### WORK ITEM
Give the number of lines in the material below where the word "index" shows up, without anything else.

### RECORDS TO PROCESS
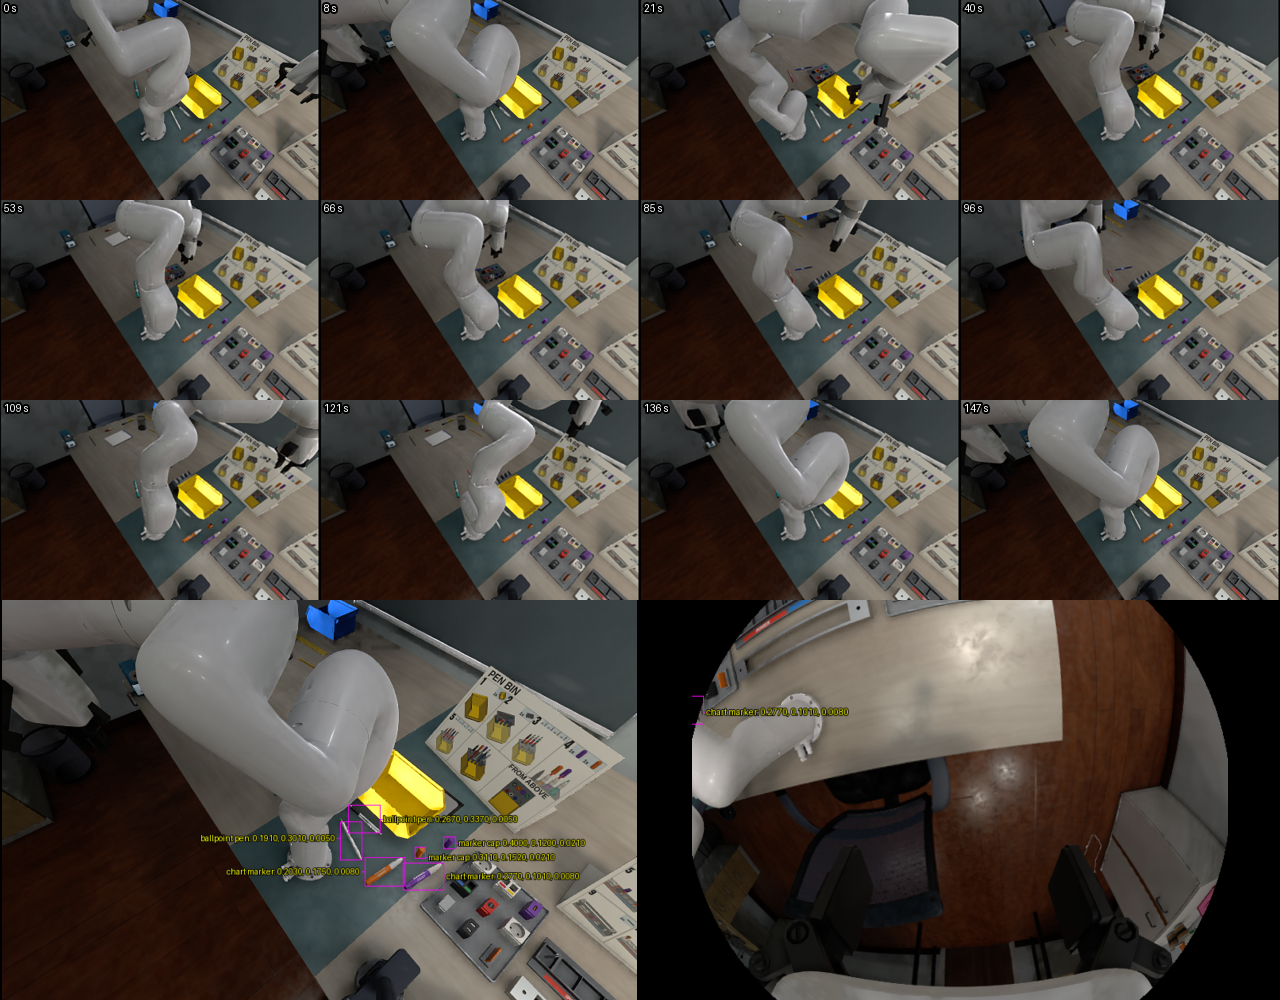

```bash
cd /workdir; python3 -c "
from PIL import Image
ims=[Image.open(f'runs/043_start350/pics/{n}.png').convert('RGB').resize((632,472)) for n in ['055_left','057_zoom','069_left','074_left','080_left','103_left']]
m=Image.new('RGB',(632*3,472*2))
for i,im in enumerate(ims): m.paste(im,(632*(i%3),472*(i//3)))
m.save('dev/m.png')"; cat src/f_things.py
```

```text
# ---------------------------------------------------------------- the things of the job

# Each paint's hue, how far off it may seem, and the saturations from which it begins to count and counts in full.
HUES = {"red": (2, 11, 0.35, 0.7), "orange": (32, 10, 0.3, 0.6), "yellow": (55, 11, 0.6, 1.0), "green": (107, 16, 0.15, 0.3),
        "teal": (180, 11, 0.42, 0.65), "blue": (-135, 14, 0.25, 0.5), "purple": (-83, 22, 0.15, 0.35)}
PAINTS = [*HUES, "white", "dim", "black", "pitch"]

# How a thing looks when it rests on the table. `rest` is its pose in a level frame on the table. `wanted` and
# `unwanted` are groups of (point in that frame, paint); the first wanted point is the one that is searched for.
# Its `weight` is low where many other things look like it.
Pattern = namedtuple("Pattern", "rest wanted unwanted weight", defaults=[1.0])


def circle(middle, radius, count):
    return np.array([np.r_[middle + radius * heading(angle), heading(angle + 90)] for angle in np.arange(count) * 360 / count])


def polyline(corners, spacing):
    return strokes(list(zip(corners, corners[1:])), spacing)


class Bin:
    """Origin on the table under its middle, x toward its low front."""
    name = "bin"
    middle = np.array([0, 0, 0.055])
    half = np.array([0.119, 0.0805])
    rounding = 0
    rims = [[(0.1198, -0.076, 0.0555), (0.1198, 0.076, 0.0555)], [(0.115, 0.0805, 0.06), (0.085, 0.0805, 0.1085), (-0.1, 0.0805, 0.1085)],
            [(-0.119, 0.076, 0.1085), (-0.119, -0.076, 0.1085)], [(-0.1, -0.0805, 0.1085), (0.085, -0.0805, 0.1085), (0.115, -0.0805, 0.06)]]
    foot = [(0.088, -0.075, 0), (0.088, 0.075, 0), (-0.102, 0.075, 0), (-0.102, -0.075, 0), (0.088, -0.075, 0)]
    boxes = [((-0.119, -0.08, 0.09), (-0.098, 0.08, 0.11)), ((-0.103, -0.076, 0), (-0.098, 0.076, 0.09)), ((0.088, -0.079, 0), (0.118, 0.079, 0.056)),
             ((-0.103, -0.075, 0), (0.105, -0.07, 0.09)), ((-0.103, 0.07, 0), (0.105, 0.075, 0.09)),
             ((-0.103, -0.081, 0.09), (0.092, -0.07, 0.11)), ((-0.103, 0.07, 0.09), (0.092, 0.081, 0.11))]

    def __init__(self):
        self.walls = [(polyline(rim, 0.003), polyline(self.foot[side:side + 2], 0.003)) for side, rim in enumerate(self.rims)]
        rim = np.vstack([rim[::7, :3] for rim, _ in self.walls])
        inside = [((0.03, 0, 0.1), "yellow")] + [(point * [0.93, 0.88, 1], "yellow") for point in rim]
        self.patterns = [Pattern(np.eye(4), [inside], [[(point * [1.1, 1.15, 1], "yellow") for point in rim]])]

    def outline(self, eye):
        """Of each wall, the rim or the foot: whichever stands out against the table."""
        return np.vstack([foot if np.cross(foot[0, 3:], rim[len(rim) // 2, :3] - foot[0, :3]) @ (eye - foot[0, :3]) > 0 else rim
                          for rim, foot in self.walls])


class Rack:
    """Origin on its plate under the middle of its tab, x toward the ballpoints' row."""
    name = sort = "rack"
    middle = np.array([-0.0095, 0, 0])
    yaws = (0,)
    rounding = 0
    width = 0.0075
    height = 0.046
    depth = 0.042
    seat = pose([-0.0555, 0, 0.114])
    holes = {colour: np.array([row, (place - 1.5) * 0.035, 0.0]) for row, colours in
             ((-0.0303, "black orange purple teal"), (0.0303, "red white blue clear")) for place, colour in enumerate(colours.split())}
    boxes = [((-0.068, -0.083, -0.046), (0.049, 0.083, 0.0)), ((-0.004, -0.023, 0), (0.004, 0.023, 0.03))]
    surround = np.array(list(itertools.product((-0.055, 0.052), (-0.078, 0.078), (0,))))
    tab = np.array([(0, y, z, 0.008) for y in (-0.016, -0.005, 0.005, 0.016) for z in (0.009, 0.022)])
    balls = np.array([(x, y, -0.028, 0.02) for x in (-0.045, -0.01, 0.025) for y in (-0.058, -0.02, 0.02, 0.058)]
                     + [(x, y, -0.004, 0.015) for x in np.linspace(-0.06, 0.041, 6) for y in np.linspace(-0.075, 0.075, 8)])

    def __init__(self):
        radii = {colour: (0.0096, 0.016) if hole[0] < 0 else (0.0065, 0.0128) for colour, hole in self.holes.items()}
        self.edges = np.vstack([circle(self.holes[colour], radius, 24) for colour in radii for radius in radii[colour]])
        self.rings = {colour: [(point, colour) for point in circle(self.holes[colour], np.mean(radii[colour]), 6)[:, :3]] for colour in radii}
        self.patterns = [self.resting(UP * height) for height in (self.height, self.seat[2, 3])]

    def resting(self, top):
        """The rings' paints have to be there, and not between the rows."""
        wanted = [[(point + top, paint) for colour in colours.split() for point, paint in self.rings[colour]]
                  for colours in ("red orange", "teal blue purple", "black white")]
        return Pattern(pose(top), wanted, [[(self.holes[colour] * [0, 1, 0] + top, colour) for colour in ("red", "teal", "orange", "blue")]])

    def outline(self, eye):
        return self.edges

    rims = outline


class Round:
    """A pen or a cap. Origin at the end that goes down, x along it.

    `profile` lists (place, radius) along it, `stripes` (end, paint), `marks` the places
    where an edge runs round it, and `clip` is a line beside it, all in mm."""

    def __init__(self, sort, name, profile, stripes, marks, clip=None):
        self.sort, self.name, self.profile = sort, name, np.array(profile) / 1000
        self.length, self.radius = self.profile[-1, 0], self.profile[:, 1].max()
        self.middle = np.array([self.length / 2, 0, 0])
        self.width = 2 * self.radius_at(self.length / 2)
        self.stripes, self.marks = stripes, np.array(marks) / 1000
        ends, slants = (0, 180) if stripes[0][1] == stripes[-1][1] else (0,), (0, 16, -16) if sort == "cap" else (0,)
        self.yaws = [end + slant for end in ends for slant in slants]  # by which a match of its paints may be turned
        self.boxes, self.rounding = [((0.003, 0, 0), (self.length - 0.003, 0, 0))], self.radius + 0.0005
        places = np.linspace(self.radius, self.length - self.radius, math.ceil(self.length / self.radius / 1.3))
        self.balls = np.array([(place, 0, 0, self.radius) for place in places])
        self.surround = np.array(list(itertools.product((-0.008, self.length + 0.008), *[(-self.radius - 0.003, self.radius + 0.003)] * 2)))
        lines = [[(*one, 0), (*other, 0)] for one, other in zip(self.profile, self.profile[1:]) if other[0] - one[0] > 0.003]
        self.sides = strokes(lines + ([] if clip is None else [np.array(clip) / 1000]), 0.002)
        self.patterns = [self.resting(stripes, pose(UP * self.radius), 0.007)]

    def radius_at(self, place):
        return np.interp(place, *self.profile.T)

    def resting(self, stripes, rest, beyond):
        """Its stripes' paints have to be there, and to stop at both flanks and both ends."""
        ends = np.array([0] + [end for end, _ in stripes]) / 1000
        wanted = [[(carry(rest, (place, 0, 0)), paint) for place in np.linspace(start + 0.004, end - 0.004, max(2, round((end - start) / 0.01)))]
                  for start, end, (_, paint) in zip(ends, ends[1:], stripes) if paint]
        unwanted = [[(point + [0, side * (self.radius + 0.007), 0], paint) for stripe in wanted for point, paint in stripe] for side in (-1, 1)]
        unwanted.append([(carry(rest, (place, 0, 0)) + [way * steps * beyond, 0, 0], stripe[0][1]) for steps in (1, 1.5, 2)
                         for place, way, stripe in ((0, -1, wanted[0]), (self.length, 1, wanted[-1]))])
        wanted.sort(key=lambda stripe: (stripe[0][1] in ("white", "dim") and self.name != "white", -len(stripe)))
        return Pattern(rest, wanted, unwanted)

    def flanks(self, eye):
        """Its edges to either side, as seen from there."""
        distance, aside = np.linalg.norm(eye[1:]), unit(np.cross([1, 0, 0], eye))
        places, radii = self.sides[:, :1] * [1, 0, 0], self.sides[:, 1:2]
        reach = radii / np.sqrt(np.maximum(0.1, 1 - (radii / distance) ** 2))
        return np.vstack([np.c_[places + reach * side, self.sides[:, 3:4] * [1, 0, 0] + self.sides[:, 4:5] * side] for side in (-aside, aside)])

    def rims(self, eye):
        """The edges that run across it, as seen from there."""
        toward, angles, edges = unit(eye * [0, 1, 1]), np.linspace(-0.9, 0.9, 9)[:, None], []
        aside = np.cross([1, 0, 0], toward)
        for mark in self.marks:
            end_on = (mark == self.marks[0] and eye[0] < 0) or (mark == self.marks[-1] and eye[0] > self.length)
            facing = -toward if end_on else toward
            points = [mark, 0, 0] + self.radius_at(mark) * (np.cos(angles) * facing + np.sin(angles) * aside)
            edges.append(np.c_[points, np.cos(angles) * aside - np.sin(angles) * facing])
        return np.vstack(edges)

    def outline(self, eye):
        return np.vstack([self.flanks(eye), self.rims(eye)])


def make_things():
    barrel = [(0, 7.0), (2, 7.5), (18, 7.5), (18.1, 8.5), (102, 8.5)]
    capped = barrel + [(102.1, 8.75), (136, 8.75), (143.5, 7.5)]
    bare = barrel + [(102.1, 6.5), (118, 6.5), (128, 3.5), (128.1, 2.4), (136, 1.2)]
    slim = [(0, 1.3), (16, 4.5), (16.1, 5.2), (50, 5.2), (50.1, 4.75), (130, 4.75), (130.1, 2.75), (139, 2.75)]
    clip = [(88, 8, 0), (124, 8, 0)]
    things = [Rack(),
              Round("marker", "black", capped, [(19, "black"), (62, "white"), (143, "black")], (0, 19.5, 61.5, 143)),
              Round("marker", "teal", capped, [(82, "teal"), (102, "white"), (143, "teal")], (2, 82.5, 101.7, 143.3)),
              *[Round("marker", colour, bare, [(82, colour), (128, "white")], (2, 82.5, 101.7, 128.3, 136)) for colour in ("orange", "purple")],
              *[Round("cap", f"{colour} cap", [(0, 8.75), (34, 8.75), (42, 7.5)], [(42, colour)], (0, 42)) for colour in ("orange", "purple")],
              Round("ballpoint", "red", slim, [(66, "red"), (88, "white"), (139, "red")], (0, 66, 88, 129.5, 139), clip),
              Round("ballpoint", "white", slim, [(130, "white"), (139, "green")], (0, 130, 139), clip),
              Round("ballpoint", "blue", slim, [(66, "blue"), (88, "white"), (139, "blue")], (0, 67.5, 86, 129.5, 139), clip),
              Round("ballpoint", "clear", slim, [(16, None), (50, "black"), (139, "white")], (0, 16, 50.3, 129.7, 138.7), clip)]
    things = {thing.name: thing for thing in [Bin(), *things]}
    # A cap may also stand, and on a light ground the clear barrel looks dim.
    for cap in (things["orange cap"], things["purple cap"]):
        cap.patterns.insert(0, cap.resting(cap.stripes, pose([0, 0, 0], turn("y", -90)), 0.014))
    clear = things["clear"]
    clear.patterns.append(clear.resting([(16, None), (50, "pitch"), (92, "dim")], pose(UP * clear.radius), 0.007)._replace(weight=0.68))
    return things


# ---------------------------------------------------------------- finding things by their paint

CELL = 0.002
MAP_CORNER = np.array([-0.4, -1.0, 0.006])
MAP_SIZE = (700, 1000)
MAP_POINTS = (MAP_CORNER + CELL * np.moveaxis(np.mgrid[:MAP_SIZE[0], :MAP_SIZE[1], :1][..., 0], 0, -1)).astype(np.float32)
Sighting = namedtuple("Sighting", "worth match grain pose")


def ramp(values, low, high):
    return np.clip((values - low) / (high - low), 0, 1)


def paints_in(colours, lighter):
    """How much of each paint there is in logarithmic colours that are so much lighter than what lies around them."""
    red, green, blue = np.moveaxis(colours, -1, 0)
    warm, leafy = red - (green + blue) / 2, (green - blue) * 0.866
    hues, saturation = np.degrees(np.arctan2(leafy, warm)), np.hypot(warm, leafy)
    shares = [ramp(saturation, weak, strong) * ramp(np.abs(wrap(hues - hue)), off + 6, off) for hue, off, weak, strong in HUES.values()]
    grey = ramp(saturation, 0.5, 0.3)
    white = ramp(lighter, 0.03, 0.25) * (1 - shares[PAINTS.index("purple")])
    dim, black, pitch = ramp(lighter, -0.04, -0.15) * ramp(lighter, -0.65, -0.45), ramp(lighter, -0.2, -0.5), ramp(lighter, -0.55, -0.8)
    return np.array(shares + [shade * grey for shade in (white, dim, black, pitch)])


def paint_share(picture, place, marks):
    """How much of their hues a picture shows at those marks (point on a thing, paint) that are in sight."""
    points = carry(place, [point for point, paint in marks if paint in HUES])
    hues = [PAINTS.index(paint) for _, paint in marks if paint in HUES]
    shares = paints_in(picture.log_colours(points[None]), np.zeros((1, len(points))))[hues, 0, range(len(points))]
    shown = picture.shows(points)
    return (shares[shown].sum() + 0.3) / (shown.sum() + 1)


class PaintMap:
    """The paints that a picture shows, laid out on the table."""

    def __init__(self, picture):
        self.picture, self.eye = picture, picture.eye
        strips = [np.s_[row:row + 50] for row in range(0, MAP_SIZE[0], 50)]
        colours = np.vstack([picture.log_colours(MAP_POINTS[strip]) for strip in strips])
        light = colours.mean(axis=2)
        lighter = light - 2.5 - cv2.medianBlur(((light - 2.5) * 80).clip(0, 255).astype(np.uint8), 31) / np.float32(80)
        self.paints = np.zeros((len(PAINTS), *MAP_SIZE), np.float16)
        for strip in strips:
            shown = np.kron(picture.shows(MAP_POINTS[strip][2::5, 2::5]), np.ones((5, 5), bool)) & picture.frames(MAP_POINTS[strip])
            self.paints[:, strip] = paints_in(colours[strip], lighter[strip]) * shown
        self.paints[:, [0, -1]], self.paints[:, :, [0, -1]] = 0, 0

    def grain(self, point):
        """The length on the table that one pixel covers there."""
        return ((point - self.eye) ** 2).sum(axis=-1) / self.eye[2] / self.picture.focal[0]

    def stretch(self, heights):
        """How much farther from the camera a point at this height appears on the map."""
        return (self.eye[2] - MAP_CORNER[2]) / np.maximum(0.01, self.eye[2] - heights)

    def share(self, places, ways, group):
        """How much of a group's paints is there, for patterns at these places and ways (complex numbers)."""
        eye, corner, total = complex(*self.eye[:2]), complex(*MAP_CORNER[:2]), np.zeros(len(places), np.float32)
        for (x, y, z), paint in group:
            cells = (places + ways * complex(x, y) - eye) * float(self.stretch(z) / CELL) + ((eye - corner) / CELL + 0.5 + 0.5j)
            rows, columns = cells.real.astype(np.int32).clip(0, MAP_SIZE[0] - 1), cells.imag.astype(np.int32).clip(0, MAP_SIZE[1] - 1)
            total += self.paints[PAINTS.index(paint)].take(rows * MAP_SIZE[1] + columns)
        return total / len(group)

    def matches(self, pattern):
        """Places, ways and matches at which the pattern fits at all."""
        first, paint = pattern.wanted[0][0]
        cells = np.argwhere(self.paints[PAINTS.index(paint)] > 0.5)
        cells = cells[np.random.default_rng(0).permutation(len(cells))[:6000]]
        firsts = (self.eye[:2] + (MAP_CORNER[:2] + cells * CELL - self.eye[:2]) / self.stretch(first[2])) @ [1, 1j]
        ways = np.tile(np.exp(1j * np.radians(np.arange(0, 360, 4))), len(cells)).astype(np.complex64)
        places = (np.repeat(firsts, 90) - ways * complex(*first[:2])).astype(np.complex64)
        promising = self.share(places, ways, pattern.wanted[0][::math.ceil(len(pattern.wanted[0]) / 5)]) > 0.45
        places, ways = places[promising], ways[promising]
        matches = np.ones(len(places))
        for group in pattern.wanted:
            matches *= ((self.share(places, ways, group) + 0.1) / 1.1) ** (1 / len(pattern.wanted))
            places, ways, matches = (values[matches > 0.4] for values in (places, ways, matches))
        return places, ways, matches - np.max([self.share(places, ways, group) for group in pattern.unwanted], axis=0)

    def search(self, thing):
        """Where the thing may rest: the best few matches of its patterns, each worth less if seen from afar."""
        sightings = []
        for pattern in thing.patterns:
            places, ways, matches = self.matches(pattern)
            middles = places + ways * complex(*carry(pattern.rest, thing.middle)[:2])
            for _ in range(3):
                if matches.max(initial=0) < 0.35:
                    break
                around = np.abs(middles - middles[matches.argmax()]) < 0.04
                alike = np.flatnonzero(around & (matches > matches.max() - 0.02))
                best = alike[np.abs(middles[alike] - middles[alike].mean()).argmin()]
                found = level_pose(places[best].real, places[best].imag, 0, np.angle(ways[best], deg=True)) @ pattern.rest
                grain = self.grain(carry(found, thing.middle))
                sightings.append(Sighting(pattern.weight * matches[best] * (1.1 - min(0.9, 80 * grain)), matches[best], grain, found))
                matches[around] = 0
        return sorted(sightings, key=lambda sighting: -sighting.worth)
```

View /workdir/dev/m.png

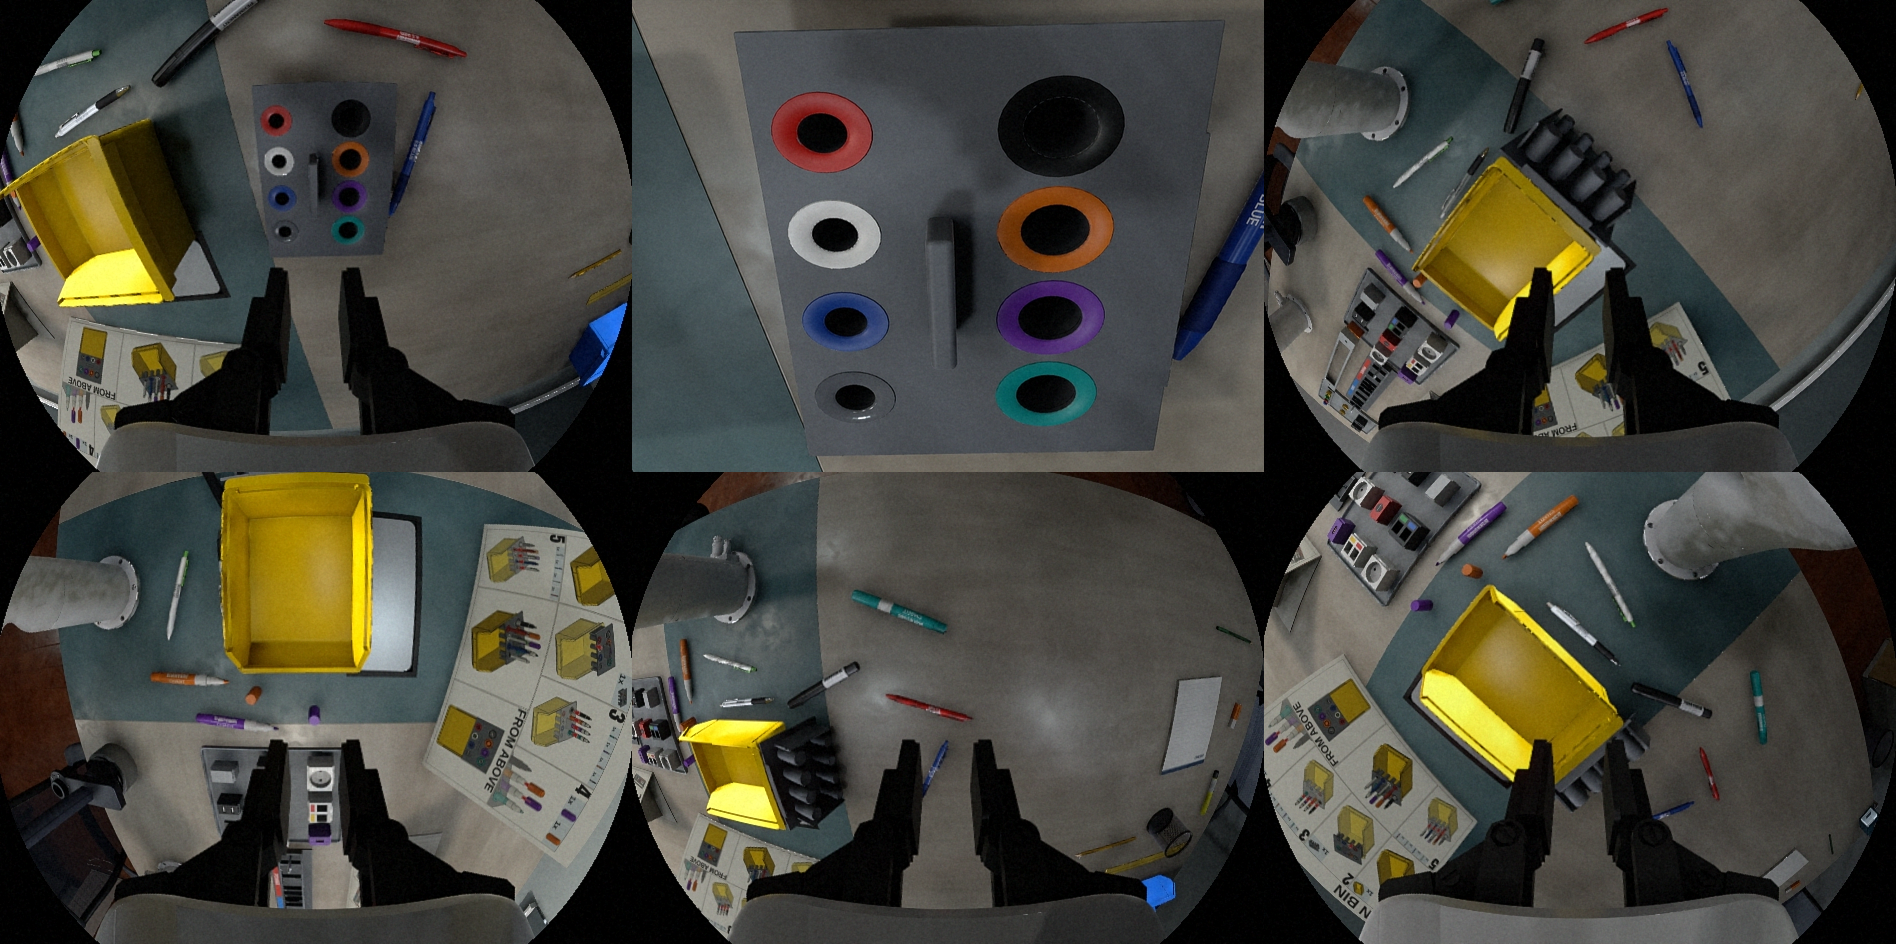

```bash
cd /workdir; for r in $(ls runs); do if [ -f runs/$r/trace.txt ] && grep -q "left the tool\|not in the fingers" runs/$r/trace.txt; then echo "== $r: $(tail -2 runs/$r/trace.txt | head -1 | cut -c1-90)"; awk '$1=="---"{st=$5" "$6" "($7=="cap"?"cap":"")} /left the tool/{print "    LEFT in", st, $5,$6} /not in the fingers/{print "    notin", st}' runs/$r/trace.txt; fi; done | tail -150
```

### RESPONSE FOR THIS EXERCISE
4